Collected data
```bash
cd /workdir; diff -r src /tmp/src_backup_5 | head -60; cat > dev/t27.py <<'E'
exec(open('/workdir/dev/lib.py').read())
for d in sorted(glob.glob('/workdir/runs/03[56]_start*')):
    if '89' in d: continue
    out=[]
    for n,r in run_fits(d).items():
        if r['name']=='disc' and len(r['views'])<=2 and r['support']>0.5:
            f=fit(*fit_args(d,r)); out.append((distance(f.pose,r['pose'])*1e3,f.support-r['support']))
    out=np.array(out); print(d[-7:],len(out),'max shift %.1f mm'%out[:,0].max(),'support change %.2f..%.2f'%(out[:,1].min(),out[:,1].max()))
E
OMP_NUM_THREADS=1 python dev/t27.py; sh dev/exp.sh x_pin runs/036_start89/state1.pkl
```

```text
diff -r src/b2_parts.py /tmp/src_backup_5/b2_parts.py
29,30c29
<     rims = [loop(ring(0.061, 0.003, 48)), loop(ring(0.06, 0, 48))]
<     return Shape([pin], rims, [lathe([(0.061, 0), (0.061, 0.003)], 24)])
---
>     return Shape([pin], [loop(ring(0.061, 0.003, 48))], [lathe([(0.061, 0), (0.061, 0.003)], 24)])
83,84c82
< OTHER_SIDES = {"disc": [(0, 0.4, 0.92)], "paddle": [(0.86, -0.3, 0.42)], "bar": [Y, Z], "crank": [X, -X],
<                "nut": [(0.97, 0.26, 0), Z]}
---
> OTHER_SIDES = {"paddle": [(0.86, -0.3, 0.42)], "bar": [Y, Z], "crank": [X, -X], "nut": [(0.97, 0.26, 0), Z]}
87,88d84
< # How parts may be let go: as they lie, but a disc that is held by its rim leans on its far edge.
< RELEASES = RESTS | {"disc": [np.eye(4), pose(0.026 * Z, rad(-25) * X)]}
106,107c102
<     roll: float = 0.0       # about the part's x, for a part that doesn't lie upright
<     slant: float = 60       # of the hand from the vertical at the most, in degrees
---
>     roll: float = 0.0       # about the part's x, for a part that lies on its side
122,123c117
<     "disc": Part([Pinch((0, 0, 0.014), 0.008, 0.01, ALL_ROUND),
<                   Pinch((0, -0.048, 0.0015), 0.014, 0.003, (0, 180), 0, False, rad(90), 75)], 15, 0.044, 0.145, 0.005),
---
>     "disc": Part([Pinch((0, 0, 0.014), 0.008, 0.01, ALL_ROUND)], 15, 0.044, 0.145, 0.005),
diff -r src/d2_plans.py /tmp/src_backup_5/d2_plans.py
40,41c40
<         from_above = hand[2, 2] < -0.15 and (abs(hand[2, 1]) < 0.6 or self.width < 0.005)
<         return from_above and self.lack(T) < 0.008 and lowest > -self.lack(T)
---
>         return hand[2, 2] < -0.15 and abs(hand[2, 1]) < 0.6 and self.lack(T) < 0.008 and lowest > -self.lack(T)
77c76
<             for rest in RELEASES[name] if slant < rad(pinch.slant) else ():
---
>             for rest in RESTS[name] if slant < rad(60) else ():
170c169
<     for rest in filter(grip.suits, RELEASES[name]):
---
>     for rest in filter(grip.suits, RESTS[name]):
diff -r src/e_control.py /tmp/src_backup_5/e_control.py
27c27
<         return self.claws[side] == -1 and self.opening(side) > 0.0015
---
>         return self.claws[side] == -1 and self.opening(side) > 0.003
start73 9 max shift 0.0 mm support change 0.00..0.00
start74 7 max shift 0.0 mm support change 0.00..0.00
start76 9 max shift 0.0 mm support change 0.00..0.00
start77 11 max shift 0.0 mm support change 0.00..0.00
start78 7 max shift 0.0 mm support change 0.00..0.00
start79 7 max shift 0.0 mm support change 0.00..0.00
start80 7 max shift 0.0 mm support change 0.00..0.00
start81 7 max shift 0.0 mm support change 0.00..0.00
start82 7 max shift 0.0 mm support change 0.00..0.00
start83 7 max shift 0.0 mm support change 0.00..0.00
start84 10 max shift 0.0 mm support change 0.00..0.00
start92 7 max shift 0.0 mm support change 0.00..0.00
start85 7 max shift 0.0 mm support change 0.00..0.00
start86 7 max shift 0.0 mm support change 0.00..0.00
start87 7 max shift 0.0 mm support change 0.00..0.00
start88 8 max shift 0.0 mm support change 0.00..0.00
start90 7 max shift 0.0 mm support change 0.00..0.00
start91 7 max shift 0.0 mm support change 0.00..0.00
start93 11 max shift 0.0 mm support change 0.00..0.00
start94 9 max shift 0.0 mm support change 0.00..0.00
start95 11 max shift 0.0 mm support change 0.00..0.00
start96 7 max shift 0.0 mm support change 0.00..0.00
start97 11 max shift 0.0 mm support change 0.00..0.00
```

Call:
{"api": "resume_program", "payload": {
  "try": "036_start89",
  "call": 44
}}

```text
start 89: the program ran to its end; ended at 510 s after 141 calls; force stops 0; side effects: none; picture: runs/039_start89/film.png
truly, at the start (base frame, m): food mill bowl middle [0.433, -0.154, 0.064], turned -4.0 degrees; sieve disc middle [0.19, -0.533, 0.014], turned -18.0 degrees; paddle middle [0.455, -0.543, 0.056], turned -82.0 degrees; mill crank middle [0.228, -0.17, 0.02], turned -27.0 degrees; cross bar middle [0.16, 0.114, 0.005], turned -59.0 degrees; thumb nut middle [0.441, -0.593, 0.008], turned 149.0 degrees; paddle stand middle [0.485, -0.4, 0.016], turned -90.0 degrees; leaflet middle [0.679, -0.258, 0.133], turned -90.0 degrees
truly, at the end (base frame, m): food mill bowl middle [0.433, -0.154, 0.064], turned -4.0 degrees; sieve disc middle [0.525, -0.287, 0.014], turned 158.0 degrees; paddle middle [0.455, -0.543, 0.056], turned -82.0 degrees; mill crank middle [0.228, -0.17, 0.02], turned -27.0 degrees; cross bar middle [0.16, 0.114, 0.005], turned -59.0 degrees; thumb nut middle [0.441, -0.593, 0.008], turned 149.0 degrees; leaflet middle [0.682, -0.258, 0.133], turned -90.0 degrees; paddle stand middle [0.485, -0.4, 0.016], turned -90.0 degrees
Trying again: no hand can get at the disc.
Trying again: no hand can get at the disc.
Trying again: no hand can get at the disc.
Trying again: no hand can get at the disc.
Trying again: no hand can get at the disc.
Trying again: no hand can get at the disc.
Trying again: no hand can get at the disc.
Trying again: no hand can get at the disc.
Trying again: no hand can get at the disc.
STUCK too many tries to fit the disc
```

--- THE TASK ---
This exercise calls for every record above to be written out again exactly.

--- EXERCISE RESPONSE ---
```bash
cd /workdir; diff -r src /tmp/src_backup_5 | head -60; cat > dev/t27.py <<'E'
exec(open('/workdir/dev/lib.py').read())
for d in sorted(glob.glob('/workdir/runs/03[56]_start*')):
    if '89' in d: continue
    out=[]
    for n,r in run_fits(d).items():
        if r['name']=='disc' and len(r['views'])<=2 and r['support']>0.5:
            f=fit(*fit_args(d,r)); out.append((distance(f.pose,r['pose'])*1e3,f.support-r['support']))
    out=np.array(out); print(d[-7:],len(out),'max shift %.1f mm'%out[:,0].max(),'support change %.2f..%.2f'%(out[:,1].min(),out[:,1].max()))
E
OMP_NUM_THREADS=1 python dev/t27.py; sh dev/exp.sh x_pin runs/036_start89/state1.pkl
```

```text
diff -r src/b2_parts.py /tmp/src_backup_5/b2_parts.py
29,30c29
<     rims = [loop(ring(0.061, 0.003, 48)), loop(ring(0.06, 0, 48))]
<     return Shape([pin], rims, [lathe([(0.061, 0), (0.061, 0.003)], 24)])
---
>     return Shape([pin], [loop(ring(0.061, 0.003, 48))], [lathe([(0.061, 0), (0.061, 0.003)], 24)])
83,84c82
< OTHER_SIDES = {"disc": [(0, 0.4, 0.92)], "paddle": [(0.86, -0.3, 0.42)], "bar": [Y, Z], "crank": [X, -X],
<                "nut": [(0.97, 0.26, 0), Z]}
---
> OTHER_SIDES = {"paddle": [(0.86, -0.3, 0.42)], "bar": [Y, Z], "crank": [X, -X], "nut": [(0.97, 0.26, 0), Z]}
87,88d84
< # How parts may be let go: as they lie, but a disc that is held by its rim leans on its far edge.
< RELEASES = RESTS | {"disc": [np.eye(4), pose(0.026 * Z, rad(-25) * X)]}
106,107c102
<     roll: float = 0.0       # about the part's x, for a part that doesn't lie upright
<     slant: float = 60       # of the hand from the vertical at the most, in degrees
---
>     roll: float = 0.0       # about the part's x, for a part that lies on its side
122,123c117
<     "disc": Part([Pinch((0, 0, 0.014), 0.008, 0.01, ALL_ROUND),
<                   Pinch((0, -0.048, 0.0015), 0.014, 0.003, (0, 180), 0, False, rad(90), 75)], 15, 0.044, 0.145, 0.005),
---
>     "disc": Part([Pinch((0, 0, 0.014), 0.008, 0.01, ALL_ROUND)], 15, 0.044, 0.145, 0.005),
diff -r src/d2_plans.py /tmp/src_backup_5/d2_plans.py
40,41c40
<         from_above = hand[2, 2] < -0.15 and (abs(hand[2, 1]) < 0.6 or self.width < 0.005)
<         return from_above and self.lack(T) < 0.008 and lowest > -self.lack(T)
---
>         return hand[2, 2] < -0.15 and abs(hand[2, 1]) < 0.6 and self.lack(T) < 0.008 and lowest > -self.lack(T)
77c76
<             for rest in RELEASES[name] if slant < rad(pinch.slant) else ():
---
>             for rest in RESTS[name] if slant < rad(60) else ():
170c169
<     for rest in filter(grip.suits, RELEASES[name]):
---
>     for rest in filter(grip.suits, RESTS[name]):
diff -r src/e_control.py /tmp/src_backup_5/e_control.py
27c27
<         return self.claws[side] == -1 and self.opening(side) > 0.0015
---
>         return self.claws[side] == -1 and self.opening(side) > 0.003
start73 9 max shift 0.0 mm support change 0.00..0.00
start74 7 max shift 0.0 mm support change 0.00..0.00
start76 9 max shift 0.0 mm support change 0.00..0.00
start77 11 max shift 0.0 mm support change 0.00..0.00
start78 7 max shift 0.0 mm support change 0.00..0.00
start79 7 max shift 0.0 mm support change 0.00..0.00
start80 7 max shift 0.0 mm support change 0.00..0.00
start81 7 max shift 0.0 mm support change 0.00..0.00
start82 7 max shift 0.0 mm support change 0.00..0.00
start83 7 max shift 0.0 mm support change 0.00..0.00
start84 10 max shift 0.0 mm support change 0.00..0.00
start92 7 max shift 0.0 mm support change 0.00..0.00
start85 7 max shift 0.0 mm support change 0.00..0.00
start86 7 max shift 0.0 mm support change 0.00..0.00
start87 7 max shift 0.0 mm support change 0.00..0.00
start88 8 max shift 0.0 mm support change 0.00..0.00
start90 7 max shift 0.0 mm support change 0.00..0.00
start91 7 max shift 0.0 mm support change 0.00..0.00
start93 11 max shift 0.0 mm support change 0.00..0.00
start94 9 max shift 0.0 mm support change 0.00..0.00
start95 11 max shift 0.0 mm support change 0.00..0.00
start96 7 max shift 0.0 mm support change 0.00..0.00
start97 11 max shift 0.0 mm support change 0.00..0.00
```

Call:
{"api": "resume_program", "payload": {
  "try": "036_start89",
  "call": 44
}}

```text
start 89: the program ran to its end; ended at 510 s after 141 calls; force stops 0; side effects: none; picture: runs/039_start89/film.png
truly, at the start (base frame, m): food mill bowl middle [0.433, -0.154, 0.064], turned -4.0 degrees; sieve disc middle [0.19, -0.533, 0.014], turned -18.0 degrees; paddle middle [0.455, -0.543, 0.056], turned -82.0 degrees; mill crank middle [0.228, -0.17, 0.02], turned -27.0 degrees; cross bar middle [0.16, 0.114, 0.005], turned -59.0 degrees; thumb nut middle [0.441, -0.593, 0.008], turned 149.0 degrees; paddle stand middle [0.485, -0.4, 0.016], turned -90.0 degrees; leaflet middle [0.679, -0.258, 0.133], turned -90.0 degrees
truly, at the end (base frame, m): food mill bowl middle [0.433, -0.154, 0.064], turned -4.0 degrees; sieve disc middle [0.525, -0.287, 0.014], turned 158.0 degrees; paddle middle [0.455, -0.543, 0.056], turned -82.0 degrees; mill crank middle [0.228, -0.17, 0.02], turned -27.0 degrees; cross bar middle [0.16, 0.114, 0.005], turned -59.0 degrees; thumb nut middle [0.441, -0.593, 0.008], turned 149.0 degrees; leaflet middle [0.682, -0.258, 0.133], turned -90.0 degrees; paddle stand middle [0.485, -0.4, 0.016], turned -90.0 degrees
Trying again: no hand can get at the disc.
Trying again: no hand can get at the disc.
Trying again: no hand can get at the disc.
Trying again: no hand can get at the disc.
Trying again: no hand can get at the disc.
Trying again: no hand can get at the disc.
Trying again: no hand can get at the disc.
Trying again: no hand can get at the disc.
Trying again: no hand can get at the disc.
STUCK too many tries to fit the disc
```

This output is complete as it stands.